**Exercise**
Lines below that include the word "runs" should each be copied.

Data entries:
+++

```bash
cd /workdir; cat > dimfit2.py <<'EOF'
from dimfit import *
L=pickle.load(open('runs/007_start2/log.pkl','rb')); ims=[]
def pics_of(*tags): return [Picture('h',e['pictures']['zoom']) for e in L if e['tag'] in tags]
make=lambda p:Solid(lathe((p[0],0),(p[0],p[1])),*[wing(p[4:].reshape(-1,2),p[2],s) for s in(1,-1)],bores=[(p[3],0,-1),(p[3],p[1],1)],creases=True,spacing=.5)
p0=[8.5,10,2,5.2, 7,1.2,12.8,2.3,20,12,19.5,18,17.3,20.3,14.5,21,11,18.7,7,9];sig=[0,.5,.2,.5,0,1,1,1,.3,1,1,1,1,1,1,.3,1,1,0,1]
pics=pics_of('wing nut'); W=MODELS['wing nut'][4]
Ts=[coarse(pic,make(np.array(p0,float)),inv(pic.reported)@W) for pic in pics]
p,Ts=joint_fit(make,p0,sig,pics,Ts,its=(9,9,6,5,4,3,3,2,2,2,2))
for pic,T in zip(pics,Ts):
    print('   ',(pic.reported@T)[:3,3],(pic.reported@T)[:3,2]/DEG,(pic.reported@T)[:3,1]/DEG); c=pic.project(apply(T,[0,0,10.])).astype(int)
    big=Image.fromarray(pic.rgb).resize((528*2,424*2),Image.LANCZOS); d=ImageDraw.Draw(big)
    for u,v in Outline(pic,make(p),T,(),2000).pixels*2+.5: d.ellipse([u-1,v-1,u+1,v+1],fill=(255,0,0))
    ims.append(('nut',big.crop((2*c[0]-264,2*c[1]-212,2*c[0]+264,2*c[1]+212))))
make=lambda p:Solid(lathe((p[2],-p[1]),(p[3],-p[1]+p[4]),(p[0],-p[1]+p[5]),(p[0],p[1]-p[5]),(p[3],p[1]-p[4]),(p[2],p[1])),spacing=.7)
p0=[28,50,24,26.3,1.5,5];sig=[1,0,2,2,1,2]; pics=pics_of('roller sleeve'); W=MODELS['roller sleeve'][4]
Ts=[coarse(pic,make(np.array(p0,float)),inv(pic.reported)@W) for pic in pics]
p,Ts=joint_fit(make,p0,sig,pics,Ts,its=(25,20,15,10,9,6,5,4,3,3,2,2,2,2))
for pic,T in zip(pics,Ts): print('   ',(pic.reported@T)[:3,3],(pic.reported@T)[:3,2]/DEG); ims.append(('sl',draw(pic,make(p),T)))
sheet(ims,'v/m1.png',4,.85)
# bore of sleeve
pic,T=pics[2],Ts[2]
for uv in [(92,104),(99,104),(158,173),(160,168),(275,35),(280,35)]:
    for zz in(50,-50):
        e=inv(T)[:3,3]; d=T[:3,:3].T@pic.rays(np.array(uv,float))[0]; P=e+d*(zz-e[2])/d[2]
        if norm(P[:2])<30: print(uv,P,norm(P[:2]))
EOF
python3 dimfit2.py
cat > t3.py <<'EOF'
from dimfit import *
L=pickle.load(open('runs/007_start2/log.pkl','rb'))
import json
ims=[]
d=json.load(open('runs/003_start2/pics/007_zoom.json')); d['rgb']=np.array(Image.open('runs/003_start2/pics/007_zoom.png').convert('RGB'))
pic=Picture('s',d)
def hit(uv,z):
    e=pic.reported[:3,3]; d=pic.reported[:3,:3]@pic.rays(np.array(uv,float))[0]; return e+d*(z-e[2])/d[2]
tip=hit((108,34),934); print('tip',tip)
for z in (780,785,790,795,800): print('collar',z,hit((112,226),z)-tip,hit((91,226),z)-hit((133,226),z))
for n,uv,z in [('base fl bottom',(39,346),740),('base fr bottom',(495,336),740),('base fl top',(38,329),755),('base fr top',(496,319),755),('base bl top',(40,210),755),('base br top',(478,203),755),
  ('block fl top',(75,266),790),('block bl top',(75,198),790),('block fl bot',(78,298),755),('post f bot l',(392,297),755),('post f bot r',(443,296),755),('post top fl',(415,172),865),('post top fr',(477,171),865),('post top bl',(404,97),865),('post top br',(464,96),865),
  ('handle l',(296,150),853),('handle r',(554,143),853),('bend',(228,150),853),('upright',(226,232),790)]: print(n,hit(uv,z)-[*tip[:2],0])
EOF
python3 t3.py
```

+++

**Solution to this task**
L=pickle.load(open('runs/007_start2/log.pkl','rb')); ims=[]
L=pickle.load(open('runs/007_start2/log.pkl','rb'))
d=json.load(open('runs/003_start2/pics/007_zoom.json')); d['rgb']=np.array(Image.open('runs/003_start2/pics/007_zoom.png').convert('RGB'))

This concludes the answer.